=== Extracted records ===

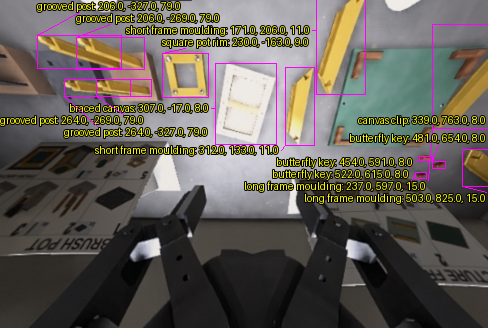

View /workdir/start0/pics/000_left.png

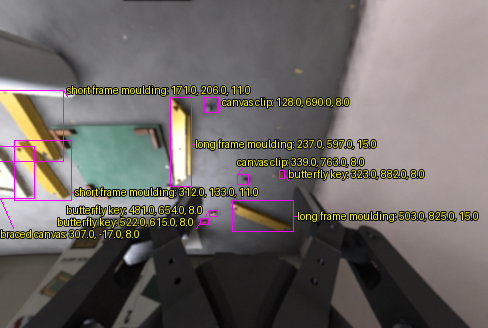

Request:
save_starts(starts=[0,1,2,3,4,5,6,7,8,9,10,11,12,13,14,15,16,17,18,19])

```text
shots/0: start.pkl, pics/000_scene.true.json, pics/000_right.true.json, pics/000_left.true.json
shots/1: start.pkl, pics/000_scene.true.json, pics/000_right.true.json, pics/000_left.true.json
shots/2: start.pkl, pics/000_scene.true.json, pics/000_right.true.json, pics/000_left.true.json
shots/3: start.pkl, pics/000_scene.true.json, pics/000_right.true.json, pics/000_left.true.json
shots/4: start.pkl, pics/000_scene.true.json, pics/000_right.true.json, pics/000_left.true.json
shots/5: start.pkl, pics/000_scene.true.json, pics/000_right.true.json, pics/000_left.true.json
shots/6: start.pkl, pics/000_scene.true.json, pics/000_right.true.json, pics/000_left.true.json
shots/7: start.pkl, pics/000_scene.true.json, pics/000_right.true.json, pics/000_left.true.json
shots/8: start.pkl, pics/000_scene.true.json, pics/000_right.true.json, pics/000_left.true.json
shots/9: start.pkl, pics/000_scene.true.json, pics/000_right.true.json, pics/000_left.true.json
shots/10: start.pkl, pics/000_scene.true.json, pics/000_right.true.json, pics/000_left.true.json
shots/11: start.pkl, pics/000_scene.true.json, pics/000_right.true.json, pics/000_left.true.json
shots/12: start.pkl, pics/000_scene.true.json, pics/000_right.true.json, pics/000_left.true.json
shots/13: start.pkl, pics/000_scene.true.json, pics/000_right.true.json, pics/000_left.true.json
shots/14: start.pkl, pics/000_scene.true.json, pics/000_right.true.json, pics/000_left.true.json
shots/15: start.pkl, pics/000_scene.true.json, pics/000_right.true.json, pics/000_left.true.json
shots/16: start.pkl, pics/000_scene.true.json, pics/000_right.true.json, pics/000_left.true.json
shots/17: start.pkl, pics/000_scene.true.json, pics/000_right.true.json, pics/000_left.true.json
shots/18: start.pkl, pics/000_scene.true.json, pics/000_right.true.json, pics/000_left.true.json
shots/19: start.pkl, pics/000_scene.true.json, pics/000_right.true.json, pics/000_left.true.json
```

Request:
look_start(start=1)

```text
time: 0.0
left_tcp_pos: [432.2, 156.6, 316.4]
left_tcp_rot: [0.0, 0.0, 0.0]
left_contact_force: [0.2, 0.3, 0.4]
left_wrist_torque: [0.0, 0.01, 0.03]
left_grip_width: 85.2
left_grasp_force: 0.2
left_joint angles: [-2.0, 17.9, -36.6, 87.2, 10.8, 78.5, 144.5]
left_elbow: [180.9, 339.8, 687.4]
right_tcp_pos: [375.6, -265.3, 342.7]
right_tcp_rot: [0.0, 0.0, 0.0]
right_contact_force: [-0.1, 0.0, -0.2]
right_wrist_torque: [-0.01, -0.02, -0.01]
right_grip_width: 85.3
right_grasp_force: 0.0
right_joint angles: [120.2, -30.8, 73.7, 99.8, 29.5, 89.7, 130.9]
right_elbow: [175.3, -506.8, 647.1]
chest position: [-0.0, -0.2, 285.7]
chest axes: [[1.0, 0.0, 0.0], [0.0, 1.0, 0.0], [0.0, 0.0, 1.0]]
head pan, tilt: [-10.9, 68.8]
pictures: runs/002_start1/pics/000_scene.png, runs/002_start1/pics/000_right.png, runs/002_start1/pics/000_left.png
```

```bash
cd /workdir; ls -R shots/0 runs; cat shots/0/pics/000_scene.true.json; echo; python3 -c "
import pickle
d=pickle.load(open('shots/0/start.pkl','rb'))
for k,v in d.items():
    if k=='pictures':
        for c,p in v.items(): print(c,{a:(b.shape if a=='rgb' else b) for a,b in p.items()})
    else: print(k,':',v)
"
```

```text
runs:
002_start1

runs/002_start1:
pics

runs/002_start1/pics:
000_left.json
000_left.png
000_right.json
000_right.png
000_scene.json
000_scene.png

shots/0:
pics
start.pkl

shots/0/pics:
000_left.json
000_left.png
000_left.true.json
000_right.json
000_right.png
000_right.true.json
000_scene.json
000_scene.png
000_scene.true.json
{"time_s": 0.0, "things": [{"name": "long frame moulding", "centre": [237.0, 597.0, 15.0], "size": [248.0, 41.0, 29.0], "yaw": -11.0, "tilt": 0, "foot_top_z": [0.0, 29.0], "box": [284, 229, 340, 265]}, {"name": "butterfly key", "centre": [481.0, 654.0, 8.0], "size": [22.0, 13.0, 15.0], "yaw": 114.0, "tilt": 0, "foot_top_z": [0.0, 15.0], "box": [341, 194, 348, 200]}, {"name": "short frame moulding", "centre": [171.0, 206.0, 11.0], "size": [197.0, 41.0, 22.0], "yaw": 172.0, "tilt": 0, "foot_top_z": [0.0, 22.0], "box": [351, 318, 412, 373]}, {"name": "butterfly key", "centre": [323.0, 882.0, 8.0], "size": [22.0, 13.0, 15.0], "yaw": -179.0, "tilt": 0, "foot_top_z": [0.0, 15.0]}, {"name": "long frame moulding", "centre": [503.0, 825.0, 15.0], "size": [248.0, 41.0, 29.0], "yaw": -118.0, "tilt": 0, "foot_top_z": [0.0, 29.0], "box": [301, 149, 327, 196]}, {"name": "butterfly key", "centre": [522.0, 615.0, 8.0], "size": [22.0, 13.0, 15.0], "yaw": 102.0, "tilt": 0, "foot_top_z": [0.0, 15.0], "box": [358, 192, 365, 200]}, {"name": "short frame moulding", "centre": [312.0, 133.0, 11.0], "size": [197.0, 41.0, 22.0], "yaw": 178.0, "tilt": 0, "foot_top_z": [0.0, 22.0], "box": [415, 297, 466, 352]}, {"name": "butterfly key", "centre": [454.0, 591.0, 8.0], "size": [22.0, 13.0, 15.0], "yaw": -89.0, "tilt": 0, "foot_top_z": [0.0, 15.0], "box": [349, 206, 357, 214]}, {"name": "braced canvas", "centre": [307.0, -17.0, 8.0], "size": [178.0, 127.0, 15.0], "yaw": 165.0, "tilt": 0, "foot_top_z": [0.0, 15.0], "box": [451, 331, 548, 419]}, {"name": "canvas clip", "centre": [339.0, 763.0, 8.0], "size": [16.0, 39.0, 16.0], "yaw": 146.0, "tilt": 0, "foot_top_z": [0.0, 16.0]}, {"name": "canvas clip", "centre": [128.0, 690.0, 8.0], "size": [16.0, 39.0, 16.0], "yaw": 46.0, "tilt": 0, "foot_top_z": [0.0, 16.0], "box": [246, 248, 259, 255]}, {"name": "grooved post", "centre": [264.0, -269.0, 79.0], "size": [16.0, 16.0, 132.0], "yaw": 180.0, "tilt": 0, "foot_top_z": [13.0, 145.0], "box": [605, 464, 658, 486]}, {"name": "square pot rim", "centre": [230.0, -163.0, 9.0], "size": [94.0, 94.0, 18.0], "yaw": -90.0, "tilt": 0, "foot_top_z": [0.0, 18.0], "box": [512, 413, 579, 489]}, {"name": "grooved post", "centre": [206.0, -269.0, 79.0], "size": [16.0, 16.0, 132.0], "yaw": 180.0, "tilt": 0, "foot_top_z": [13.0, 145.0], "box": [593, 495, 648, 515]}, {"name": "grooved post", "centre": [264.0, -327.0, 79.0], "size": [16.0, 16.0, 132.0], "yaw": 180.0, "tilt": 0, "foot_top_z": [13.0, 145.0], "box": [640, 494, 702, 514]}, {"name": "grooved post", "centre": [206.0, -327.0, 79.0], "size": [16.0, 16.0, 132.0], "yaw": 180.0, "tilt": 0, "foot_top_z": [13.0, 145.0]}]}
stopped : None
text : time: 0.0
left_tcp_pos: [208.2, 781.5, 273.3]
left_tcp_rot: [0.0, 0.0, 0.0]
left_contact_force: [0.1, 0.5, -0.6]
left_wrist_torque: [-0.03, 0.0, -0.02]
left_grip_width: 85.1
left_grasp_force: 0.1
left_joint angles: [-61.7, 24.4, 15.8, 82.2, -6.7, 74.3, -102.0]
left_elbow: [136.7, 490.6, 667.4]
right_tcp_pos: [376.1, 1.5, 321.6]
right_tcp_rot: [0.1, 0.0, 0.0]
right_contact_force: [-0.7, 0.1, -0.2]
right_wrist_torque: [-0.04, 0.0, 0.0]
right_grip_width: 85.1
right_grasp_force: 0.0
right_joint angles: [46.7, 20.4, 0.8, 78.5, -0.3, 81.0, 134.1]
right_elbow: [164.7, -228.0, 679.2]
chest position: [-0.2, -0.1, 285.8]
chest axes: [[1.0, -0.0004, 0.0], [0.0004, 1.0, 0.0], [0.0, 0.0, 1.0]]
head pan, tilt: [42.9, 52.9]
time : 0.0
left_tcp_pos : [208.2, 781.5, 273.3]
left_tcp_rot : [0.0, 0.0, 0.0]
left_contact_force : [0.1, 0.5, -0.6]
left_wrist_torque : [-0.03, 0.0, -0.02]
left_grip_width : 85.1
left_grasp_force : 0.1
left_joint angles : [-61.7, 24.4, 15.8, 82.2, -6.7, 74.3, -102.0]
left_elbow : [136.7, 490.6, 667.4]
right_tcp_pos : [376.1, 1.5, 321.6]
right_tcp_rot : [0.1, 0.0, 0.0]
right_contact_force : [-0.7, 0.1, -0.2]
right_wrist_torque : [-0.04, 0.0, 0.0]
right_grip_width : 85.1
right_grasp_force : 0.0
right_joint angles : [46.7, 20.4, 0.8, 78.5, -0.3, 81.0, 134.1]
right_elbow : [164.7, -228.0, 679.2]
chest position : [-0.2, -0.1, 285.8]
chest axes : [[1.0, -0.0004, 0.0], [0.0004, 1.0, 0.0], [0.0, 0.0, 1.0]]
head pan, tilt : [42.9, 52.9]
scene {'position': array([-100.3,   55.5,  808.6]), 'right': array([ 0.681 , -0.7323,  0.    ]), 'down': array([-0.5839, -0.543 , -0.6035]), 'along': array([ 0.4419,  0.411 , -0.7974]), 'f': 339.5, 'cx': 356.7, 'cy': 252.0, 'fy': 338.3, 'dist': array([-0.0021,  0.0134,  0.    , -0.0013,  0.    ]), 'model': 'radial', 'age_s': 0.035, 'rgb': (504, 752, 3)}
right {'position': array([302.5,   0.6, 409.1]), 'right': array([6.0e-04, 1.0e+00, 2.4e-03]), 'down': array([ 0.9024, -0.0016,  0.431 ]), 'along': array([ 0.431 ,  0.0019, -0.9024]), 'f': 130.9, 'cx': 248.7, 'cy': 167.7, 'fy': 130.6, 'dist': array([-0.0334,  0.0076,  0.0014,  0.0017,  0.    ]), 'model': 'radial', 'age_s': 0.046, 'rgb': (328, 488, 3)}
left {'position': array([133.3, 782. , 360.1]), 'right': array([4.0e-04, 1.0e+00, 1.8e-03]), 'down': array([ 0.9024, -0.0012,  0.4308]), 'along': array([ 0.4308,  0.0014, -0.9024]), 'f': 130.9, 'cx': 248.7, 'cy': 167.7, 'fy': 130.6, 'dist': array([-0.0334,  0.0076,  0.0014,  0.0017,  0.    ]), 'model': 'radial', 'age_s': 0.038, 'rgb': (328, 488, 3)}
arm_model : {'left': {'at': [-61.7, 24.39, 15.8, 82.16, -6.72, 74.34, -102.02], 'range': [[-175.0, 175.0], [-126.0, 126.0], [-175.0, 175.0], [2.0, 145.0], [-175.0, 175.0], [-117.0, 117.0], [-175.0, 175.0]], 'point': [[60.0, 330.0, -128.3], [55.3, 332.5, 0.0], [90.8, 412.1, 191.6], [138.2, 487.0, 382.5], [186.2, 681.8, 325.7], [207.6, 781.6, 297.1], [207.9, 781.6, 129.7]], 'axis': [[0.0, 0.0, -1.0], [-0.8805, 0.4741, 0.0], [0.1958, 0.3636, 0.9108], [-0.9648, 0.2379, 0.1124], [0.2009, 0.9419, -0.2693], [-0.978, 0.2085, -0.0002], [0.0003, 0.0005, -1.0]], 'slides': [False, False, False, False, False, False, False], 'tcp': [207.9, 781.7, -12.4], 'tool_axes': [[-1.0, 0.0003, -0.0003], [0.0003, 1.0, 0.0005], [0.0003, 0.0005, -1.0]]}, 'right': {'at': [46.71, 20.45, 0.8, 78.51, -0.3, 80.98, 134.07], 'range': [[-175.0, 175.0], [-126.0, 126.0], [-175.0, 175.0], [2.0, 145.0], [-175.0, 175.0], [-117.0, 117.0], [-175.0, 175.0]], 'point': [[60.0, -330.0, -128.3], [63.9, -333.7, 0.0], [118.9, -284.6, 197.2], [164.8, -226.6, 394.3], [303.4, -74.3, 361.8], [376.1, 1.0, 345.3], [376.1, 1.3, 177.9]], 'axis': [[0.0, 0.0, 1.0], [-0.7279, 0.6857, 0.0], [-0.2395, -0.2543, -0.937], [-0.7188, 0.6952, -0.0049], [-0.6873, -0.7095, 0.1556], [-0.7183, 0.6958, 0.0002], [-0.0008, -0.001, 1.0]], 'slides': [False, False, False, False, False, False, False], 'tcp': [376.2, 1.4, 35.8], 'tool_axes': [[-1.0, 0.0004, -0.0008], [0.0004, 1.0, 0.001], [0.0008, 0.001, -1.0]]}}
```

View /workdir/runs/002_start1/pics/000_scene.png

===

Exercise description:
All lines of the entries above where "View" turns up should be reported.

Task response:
View /workdir/start0/pics/000_left.png
View /workdir/runs/002_start1/pics/000_scene.png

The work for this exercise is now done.